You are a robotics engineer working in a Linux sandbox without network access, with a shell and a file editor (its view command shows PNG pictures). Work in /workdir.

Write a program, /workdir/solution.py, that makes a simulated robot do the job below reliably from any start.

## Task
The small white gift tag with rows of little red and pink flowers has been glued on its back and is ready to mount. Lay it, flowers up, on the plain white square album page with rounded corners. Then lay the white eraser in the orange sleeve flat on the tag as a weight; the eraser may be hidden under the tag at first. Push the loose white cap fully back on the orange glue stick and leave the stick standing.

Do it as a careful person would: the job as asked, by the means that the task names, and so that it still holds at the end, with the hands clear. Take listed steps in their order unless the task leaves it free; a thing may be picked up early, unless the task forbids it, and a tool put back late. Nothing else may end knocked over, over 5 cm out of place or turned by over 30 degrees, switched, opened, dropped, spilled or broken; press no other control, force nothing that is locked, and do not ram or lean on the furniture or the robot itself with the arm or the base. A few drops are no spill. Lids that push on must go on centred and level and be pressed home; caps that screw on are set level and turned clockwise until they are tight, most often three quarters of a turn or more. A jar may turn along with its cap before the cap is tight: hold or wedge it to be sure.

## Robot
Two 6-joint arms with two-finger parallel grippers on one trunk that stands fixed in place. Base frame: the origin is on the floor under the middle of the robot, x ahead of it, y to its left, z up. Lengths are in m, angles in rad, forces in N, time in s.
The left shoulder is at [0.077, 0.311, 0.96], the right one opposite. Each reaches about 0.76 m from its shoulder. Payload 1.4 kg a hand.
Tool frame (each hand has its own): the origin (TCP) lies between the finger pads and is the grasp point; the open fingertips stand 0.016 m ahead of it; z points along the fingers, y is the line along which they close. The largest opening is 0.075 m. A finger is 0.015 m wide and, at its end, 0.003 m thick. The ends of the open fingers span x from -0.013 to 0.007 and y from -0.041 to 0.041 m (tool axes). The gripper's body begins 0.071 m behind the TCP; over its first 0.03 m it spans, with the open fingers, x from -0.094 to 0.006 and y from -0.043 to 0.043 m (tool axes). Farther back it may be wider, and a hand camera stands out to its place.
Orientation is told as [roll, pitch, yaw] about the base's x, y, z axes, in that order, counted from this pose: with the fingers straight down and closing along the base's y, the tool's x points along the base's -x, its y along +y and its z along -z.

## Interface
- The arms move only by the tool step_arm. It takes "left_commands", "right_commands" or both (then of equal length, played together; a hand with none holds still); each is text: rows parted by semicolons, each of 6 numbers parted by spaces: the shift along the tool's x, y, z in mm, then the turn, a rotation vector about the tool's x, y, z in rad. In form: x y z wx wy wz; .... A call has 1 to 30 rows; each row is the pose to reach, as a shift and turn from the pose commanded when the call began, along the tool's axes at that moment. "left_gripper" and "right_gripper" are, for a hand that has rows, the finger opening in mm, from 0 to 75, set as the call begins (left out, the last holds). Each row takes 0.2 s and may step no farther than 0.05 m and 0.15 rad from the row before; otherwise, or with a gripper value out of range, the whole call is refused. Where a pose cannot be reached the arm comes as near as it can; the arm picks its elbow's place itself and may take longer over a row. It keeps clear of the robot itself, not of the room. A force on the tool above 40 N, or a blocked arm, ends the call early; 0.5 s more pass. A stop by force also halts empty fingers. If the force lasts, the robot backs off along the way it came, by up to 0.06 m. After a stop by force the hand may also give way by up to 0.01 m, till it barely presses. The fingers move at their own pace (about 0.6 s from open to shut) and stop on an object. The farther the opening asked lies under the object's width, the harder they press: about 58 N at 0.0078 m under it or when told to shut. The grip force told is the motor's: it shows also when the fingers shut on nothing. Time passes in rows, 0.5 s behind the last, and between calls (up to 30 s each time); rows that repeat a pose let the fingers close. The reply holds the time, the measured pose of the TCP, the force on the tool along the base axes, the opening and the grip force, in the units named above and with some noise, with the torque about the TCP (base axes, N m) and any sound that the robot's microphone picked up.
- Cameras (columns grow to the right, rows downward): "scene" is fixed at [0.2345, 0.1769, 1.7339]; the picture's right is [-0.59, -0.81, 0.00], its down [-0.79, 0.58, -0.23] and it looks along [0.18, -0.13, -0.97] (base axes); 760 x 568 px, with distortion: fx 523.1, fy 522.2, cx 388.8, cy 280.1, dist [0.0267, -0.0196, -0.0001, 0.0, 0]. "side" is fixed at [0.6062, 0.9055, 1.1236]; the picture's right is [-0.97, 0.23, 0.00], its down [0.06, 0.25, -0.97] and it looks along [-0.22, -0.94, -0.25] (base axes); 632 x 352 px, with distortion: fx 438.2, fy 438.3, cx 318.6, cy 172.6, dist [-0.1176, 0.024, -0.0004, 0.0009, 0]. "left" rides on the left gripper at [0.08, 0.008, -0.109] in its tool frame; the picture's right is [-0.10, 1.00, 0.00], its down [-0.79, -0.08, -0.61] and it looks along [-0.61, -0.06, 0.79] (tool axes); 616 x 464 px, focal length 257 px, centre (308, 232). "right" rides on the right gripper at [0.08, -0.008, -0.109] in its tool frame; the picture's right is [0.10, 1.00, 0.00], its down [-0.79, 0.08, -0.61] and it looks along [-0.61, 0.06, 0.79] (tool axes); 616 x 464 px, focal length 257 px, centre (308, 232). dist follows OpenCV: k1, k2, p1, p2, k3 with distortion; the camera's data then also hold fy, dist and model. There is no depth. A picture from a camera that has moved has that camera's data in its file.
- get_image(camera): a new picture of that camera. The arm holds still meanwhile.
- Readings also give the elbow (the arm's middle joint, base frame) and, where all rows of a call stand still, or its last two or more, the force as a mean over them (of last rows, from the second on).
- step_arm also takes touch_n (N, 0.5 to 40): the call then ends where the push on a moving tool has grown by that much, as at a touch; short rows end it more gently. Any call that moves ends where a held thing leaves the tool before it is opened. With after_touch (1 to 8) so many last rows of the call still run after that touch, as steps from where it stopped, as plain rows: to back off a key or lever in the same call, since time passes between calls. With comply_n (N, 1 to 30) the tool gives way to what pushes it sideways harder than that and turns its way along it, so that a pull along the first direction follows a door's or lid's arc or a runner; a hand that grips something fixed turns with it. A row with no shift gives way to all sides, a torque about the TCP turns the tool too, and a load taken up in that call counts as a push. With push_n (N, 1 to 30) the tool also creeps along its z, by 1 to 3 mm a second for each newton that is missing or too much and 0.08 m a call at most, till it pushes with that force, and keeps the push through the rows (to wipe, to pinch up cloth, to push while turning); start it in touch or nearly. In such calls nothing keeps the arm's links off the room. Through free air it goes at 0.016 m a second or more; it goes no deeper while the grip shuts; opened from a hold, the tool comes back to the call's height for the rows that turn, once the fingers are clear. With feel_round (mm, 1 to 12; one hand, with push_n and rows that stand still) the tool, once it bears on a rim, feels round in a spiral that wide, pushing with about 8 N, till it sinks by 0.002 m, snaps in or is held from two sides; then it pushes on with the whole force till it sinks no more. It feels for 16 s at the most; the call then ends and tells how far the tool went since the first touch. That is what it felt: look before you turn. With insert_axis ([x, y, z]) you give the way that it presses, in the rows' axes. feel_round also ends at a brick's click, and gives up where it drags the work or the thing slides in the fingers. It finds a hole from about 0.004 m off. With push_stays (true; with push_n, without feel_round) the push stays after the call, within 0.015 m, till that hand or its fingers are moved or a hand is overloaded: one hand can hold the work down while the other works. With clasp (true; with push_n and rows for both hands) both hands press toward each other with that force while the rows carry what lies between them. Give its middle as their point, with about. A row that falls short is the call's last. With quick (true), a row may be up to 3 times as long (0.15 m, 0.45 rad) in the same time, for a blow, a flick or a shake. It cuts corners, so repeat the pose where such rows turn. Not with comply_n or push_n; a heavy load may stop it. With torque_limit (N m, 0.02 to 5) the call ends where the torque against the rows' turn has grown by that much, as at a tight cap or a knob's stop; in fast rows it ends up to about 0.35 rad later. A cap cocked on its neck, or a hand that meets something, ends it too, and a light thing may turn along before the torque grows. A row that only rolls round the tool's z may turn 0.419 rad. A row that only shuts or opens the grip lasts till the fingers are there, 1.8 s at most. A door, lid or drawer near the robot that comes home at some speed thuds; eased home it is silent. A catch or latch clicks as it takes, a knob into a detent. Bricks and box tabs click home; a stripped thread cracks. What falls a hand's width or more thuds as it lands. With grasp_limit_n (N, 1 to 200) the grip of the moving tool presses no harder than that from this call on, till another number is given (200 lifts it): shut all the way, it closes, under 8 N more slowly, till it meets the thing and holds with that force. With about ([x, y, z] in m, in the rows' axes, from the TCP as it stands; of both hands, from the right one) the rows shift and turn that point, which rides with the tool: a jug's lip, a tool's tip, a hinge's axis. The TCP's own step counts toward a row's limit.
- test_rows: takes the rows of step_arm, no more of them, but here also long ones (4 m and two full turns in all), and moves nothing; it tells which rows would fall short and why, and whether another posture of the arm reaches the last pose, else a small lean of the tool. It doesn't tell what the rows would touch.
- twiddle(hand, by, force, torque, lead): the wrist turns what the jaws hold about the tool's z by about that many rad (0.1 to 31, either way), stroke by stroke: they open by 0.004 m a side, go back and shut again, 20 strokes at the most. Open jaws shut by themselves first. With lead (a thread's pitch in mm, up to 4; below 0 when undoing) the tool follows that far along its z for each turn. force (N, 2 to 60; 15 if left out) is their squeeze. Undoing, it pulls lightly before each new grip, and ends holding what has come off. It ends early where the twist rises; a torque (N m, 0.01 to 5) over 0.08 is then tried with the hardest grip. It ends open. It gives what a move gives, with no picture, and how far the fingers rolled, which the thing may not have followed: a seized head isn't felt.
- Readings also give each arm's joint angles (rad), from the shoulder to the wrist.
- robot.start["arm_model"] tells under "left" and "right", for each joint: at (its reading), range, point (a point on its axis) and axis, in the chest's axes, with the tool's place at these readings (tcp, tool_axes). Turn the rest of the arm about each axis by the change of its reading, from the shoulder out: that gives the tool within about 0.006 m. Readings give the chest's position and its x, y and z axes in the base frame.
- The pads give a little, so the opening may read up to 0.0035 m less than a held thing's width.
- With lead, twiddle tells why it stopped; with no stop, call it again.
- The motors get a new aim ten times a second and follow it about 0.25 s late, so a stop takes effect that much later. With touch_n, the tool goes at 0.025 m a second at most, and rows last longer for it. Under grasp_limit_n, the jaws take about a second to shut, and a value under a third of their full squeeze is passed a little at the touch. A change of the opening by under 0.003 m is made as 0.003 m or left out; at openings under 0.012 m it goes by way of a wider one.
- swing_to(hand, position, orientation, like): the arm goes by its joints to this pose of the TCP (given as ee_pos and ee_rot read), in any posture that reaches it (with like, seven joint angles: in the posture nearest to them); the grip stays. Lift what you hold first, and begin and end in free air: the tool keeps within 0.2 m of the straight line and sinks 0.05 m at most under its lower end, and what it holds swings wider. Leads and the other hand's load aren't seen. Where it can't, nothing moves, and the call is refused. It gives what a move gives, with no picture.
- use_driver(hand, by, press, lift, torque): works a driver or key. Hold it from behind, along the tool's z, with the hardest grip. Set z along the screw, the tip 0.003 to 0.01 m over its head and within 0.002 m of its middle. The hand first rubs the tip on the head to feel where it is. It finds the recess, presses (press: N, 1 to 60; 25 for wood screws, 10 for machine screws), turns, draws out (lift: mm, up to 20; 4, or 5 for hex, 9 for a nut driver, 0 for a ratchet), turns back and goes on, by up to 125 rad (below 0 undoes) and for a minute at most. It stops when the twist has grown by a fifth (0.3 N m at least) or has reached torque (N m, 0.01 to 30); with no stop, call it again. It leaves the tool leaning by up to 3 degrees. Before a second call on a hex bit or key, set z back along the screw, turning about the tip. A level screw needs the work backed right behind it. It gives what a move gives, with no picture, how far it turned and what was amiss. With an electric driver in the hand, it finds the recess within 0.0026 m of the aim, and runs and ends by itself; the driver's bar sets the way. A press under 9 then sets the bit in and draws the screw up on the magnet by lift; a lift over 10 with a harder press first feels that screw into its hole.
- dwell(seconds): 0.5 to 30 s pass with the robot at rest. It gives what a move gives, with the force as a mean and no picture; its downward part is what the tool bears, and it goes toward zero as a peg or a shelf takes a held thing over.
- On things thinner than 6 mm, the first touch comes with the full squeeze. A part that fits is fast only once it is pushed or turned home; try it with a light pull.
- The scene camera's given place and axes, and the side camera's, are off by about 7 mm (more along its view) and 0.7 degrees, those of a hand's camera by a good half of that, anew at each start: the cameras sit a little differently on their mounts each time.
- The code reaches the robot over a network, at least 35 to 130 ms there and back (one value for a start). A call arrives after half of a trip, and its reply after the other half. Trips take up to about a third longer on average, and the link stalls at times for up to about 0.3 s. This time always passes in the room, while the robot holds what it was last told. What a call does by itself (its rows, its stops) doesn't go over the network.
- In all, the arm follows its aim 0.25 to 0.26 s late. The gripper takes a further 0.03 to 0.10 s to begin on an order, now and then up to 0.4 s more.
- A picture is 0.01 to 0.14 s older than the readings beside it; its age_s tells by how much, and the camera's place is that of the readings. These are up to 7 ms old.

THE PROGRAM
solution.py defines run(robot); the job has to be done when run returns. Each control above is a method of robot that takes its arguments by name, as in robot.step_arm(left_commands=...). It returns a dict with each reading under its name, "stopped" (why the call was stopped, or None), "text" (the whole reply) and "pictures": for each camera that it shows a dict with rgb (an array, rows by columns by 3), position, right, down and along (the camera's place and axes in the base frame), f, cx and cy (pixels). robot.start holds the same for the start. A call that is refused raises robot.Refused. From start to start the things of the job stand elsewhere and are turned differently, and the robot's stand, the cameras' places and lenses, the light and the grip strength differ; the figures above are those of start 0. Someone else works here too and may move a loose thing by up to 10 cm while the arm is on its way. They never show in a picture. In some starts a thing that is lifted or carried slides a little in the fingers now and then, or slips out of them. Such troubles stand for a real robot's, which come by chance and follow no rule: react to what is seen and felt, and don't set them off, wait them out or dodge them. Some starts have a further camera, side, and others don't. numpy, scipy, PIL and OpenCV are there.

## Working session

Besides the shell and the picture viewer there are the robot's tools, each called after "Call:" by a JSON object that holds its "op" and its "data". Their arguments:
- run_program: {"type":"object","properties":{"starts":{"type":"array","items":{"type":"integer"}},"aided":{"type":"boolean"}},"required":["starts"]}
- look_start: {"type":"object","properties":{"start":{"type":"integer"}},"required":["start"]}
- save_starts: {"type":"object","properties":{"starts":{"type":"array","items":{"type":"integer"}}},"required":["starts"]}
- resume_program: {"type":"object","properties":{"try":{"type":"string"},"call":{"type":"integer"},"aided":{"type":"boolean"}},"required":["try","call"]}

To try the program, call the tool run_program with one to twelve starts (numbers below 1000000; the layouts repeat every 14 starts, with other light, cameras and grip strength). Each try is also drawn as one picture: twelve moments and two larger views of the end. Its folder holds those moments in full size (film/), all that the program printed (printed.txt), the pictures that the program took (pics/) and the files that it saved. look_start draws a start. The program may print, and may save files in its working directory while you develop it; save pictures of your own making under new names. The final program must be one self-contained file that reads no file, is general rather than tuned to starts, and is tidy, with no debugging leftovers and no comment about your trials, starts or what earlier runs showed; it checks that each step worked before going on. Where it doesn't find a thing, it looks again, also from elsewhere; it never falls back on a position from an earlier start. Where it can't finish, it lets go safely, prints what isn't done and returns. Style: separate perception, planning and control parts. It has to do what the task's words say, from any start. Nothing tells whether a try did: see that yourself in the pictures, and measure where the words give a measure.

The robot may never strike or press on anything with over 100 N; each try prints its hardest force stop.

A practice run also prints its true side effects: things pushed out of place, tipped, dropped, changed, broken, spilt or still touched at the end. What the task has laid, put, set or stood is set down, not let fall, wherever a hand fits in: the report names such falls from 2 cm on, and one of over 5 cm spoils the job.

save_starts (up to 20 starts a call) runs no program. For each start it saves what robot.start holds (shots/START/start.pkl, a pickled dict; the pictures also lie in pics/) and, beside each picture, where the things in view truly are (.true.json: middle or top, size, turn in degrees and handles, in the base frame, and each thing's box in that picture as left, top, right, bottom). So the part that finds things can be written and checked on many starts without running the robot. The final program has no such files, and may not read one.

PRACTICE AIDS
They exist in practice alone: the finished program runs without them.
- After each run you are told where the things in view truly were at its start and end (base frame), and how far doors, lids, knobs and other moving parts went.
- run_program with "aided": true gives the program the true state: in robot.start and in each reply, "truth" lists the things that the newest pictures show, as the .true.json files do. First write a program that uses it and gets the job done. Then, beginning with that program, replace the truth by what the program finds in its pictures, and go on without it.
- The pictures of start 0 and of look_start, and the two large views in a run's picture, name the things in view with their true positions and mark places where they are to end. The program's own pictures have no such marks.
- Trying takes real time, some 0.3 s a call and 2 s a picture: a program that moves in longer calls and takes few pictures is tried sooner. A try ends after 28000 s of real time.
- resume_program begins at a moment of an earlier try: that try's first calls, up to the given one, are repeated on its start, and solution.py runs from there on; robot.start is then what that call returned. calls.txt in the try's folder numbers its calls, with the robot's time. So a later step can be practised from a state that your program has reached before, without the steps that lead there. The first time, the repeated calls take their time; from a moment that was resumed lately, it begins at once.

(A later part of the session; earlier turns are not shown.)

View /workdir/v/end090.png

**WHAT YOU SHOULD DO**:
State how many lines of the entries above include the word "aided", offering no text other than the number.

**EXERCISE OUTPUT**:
3